После бессонной ночи она не пустила в дом Степана, решив, что из-за него Петр не обращает на неё внимания, и он ушел с чувством облегчения пить водку, собираясь переждать в стороне необъяснимый женский каприз. А Ксения терзала себя нетерпением и мукой наведения красоты, так, что чуть не выдрала себе волосы, укладывая их в новую прическу, виденную у барыни в Гурьеве. Любовное пекло разверзло ей врата ада нетерпения и лихорадочных мыслей; надо бросить дурня Степана, но так, чтобы Петр Толмачев понял, что это сделано из-за него, а вся станица не догадалась, принять касторки, чтобы придать глазам магический, волшебный блеск и выйти замуж за любого и родить, но только не от тупого бревна Степана, из которого она не может добраться до Петра.
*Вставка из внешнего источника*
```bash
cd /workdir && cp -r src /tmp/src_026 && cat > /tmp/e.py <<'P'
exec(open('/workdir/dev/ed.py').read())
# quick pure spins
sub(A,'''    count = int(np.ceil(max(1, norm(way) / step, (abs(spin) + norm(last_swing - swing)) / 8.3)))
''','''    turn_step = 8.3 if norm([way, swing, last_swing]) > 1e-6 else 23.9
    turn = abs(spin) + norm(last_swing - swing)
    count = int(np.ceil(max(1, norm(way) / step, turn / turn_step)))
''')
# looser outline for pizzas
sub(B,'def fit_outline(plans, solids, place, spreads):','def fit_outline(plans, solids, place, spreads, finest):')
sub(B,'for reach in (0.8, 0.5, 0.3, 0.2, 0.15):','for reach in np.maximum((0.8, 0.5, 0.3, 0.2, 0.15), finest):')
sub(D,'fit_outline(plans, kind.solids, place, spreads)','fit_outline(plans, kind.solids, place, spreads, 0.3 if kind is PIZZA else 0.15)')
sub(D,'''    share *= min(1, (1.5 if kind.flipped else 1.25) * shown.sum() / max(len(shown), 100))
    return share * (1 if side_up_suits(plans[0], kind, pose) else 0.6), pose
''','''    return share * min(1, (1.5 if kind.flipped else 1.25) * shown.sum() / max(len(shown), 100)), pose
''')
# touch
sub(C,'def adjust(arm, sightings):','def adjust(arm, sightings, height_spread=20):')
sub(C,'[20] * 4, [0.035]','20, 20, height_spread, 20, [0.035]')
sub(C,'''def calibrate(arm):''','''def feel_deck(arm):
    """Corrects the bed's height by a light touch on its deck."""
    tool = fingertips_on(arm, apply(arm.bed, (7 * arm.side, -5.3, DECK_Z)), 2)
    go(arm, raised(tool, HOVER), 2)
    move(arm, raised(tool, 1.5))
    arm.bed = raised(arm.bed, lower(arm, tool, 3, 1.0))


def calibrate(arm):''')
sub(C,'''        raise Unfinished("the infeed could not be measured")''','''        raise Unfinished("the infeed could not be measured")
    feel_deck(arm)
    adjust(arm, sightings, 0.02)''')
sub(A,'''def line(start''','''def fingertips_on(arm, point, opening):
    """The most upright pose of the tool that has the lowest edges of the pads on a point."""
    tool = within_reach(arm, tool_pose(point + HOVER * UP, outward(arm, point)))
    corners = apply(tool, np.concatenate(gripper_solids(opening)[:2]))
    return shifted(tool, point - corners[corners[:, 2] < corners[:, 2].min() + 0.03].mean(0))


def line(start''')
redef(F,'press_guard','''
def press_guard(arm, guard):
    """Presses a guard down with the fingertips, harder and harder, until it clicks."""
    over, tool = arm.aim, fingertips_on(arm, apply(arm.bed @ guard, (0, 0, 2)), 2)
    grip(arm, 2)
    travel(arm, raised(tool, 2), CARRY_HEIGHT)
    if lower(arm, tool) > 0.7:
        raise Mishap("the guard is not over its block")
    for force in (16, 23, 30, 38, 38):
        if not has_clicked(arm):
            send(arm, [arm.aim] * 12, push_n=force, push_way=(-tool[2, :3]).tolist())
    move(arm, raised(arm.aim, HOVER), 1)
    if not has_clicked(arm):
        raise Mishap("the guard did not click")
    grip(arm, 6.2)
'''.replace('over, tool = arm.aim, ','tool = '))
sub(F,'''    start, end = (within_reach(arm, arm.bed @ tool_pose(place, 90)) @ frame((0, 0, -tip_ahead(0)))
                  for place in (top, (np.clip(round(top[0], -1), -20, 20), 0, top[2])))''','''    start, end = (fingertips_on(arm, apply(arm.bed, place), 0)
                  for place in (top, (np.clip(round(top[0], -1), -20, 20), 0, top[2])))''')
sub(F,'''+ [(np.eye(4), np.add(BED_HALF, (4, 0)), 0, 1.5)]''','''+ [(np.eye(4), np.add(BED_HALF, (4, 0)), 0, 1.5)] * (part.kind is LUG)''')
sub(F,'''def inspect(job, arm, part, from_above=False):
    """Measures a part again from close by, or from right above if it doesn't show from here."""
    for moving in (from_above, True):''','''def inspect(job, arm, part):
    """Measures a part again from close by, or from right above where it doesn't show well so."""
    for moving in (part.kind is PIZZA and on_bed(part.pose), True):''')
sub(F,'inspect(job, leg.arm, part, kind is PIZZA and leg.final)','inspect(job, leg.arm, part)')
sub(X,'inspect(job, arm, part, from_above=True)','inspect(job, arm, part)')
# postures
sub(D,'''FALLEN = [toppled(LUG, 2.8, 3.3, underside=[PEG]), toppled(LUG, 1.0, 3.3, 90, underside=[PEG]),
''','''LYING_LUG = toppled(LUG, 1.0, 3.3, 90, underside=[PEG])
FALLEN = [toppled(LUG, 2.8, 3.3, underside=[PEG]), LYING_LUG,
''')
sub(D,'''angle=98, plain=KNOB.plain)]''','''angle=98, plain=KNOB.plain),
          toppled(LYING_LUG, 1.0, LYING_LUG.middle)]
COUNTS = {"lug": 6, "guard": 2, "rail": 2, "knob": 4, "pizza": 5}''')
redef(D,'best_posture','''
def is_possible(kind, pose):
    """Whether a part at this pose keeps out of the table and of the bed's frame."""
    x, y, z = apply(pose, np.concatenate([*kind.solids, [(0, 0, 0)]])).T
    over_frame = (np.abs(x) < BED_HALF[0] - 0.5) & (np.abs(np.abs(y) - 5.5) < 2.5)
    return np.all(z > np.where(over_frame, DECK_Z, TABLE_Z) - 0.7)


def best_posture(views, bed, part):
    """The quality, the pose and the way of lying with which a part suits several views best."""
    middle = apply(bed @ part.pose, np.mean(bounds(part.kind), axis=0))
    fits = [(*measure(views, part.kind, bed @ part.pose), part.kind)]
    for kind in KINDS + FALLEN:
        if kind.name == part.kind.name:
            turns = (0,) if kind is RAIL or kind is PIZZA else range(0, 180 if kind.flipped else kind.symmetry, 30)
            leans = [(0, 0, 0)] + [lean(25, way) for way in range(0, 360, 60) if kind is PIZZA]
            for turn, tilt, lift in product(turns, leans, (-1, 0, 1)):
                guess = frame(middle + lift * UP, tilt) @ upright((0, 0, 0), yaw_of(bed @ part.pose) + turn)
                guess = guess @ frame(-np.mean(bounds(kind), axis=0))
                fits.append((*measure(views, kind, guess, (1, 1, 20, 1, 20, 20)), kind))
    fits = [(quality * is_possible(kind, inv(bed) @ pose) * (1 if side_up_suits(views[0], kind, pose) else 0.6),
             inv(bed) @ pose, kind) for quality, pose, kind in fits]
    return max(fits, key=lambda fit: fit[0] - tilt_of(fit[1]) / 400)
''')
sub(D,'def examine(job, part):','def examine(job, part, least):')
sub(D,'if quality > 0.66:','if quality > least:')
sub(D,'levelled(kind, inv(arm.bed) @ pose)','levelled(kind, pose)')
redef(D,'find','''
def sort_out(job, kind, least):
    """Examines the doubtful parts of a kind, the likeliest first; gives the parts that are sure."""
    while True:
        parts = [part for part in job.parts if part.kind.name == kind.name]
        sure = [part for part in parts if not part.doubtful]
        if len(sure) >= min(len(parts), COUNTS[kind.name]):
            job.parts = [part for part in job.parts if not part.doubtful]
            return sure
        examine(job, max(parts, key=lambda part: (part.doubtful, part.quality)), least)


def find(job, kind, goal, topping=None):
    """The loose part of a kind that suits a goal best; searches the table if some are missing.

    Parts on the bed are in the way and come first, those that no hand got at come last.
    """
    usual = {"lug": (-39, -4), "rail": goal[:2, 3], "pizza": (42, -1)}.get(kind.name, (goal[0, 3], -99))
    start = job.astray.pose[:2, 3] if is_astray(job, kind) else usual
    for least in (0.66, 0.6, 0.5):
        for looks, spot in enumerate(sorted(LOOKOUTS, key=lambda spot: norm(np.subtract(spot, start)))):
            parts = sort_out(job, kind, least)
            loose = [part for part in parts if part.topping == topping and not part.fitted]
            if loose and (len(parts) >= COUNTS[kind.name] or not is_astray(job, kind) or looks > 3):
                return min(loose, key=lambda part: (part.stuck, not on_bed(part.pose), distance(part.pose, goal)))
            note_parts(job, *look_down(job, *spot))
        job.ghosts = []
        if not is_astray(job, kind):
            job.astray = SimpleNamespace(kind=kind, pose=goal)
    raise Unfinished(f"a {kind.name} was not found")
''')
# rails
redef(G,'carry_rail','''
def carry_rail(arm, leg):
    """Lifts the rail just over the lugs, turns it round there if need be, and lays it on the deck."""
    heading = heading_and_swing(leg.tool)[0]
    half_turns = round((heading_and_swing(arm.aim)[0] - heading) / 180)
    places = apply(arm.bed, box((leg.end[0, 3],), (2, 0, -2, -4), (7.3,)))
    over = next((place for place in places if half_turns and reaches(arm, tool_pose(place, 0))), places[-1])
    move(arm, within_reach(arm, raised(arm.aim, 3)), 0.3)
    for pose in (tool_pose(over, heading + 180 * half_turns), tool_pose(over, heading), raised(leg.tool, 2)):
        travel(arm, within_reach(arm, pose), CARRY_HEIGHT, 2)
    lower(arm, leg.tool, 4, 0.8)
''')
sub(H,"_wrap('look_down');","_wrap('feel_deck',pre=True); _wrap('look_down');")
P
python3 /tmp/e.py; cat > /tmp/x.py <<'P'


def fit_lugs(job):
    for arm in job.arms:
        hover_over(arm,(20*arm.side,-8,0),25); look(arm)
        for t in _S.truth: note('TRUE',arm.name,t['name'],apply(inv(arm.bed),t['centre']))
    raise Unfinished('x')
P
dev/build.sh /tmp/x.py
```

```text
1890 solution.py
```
Её горести облегчали измызганные гадальные карты, где каждый несчастливый расклад покрывался следующей попыткой, а приходя в себя после дурмана трефовых королей, крестовых тузов, злокозненных дам и восхитительных пиковых валетов, Ксения с ужасающей ясностью понимала, что до отправки казаков на службу оставались считанные дни. Принаряженная она бродила по станице, гордо игнорируя карауливших Петра на скамейке у его дома гулящих девок и жалмерок, и мечтая попасться ему на глаза млела от переборов гитары, гладивших воздух. В наваждении любви она рыдала на берегу Урала, облепленная комарами, когда Петр Толмачев сменил несколько любовниц, пренебрегши ей, самой красивой.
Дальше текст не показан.